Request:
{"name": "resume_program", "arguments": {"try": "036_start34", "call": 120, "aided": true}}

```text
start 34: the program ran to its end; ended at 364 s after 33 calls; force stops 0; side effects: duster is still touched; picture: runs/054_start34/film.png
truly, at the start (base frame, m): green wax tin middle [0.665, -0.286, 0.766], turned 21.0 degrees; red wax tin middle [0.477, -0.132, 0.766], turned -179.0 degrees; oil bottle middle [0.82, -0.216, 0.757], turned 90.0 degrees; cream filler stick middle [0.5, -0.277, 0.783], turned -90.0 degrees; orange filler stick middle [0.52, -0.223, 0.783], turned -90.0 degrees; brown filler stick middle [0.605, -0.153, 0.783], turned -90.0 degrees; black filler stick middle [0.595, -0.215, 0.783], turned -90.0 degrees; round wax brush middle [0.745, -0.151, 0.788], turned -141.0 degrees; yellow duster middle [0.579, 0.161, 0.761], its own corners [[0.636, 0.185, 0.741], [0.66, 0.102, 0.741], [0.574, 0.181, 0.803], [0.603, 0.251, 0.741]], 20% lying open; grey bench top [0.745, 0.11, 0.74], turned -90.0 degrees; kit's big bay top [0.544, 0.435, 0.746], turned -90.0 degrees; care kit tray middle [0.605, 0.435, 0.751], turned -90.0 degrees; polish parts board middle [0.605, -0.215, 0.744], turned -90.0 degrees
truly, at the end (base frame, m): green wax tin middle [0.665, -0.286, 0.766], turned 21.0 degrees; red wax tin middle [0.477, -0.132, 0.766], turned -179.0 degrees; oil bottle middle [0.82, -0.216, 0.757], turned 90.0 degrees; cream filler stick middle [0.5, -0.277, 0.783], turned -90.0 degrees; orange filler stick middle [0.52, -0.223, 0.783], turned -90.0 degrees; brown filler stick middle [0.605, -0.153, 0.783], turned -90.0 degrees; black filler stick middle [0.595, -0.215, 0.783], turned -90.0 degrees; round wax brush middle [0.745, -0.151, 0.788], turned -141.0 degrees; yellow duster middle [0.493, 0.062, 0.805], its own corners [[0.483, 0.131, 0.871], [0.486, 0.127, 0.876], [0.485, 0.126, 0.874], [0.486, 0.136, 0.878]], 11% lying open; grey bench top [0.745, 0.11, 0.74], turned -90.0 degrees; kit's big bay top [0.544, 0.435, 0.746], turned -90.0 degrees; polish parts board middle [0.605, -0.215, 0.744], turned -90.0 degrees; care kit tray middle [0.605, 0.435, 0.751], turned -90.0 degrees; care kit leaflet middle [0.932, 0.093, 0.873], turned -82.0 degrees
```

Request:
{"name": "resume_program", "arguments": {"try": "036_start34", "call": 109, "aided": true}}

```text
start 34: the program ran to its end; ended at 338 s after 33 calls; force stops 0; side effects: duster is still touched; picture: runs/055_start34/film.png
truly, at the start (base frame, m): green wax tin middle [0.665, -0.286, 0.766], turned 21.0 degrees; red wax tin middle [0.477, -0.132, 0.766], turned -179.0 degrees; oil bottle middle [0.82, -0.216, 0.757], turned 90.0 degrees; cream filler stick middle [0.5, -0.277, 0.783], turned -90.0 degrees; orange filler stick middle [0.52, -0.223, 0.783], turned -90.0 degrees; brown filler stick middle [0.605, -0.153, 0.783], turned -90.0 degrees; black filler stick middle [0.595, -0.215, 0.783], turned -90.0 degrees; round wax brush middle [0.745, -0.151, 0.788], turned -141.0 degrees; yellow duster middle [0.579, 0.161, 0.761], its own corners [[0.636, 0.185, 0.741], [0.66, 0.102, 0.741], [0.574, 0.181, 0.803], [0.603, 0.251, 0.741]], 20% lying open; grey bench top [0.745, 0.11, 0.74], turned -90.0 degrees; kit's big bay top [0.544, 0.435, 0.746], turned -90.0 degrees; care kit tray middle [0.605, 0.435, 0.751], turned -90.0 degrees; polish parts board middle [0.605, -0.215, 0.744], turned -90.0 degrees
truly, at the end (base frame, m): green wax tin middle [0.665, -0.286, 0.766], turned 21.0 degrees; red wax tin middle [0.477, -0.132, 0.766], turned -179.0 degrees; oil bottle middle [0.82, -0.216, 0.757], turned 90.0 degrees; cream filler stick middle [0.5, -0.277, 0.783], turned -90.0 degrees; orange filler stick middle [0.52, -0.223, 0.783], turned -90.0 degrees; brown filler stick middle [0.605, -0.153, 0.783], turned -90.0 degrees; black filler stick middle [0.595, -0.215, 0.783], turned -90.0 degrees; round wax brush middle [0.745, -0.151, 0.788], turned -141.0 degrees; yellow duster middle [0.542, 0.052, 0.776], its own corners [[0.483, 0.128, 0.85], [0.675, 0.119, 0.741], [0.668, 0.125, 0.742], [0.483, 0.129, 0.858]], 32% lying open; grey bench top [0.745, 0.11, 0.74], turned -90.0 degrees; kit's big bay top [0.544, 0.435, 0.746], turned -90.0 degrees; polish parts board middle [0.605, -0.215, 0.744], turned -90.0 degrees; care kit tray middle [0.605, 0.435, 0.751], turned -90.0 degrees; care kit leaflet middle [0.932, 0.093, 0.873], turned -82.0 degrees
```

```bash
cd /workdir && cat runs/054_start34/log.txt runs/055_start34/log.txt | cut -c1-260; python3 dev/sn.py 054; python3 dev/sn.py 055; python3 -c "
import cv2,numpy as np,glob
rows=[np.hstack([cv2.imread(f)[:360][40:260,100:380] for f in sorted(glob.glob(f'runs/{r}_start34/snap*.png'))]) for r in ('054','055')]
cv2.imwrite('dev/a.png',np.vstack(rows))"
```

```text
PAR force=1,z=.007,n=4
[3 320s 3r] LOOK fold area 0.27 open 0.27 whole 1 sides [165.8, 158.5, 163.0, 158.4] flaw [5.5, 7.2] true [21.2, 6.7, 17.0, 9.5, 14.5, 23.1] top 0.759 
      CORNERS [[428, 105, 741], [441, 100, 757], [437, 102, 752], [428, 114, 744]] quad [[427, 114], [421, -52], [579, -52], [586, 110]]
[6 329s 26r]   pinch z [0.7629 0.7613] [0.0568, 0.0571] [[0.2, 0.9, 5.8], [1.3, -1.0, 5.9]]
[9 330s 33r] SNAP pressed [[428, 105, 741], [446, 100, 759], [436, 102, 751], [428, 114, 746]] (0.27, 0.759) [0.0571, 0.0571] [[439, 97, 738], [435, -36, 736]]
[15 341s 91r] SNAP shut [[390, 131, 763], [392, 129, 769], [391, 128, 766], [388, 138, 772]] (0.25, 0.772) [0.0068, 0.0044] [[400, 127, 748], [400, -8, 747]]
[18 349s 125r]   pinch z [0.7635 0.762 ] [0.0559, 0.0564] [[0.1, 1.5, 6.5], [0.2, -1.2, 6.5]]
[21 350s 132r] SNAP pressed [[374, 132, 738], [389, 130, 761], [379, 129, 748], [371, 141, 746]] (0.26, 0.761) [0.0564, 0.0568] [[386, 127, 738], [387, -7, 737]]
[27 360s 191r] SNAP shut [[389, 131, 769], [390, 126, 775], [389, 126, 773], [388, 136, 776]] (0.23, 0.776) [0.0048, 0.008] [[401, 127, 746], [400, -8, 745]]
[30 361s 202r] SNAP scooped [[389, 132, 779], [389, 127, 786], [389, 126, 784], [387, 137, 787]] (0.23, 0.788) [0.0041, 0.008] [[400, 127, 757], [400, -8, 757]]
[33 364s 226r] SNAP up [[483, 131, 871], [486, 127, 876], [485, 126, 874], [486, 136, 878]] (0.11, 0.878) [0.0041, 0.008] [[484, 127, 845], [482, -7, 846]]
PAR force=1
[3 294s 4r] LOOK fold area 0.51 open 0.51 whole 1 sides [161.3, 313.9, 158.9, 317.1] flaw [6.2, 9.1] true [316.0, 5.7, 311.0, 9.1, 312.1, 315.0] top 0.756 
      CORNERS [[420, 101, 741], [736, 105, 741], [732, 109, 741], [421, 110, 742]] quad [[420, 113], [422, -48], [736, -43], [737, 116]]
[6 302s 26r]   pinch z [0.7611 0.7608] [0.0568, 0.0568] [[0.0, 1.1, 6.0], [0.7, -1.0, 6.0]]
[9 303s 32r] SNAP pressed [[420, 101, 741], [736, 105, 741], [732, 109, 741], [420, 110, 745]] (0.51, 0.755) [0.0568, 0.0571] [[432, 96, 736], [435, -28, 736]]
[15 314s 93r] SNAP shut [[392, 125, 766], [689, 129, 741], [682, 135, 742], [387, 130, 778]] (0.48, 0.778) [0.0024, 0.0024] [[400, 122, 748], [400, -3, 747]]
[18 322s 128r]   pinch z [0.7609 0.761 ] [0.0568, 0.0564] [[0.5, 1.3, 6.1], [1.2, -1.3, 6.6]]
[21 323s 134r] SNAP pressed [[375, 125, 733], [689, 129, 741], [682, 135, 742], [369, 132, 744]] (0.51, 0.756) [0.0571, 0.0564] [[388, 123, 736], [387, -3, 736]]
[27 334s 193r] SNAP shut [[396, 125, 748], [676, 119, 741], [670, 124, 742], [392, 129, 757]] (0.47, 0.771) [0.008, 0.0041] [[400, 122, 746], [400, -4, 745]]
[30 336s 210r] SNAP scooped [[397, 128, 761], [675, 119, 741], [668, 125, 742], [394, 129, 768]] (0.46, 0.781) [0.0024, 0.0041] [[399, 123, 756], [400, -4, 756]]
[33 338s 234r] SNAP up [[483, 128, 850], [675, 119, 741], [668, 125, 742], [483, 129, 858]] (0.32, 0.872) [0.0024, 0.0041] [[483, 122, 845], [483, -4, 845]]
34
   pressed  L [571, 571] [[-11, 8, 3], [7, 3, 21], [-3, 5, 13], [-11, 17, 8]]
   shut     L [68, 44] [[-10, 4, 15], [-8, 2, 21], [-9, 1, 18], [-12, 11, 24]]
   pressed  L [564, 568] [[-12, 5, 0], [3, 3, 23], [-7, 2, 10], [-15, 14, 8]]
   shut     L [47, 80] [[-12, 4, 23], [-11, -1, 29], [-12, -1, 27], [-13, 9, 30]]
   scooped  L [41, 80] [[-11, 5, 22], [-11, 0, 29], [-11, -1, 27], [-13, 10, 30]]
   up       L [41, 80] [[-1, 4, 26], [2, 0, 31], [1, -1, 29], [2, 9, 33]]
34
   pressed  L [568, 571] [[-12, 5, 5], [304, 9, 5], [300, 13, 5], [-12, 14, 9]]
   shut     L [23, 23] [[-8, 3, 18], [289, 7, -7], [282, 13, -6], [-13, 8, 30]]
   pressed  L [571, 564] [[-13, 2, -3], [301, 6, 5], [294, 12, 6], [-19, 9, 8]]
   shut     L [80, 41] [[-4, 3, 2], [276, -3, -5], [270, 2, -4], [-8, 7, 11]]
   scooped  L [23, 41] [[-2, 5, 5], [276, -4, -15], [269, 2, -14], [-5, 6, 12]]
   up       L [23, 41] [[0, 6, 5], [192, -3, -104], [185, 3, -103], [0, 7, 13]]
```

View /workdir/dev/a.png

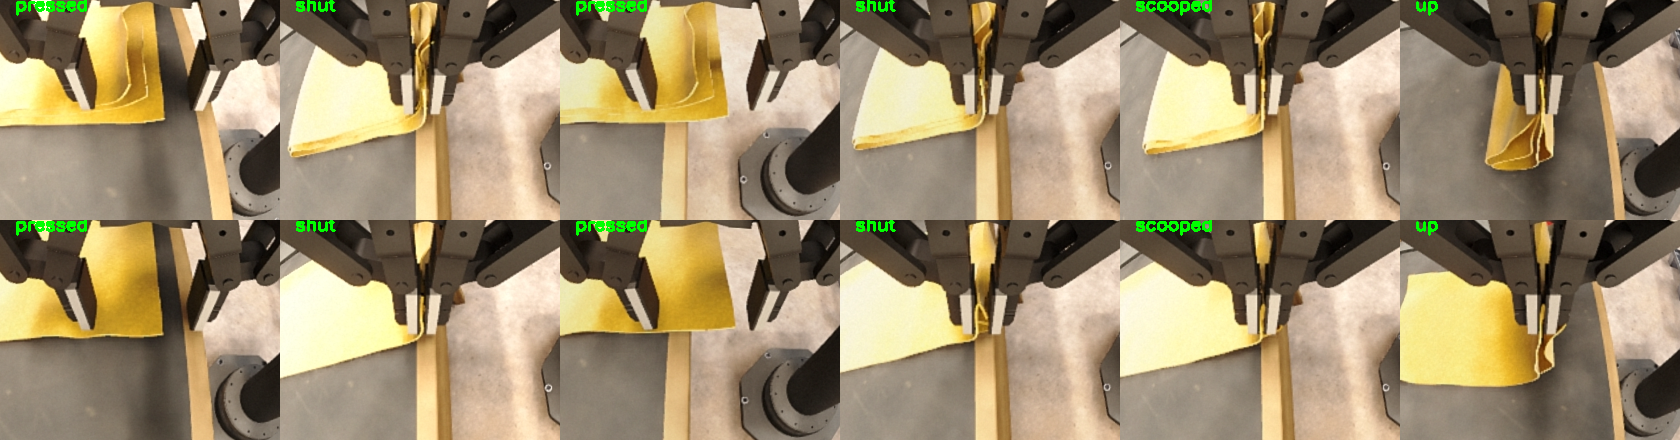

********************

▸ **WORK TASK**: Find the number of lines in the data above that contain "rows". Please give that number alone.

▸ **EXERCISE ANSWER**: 2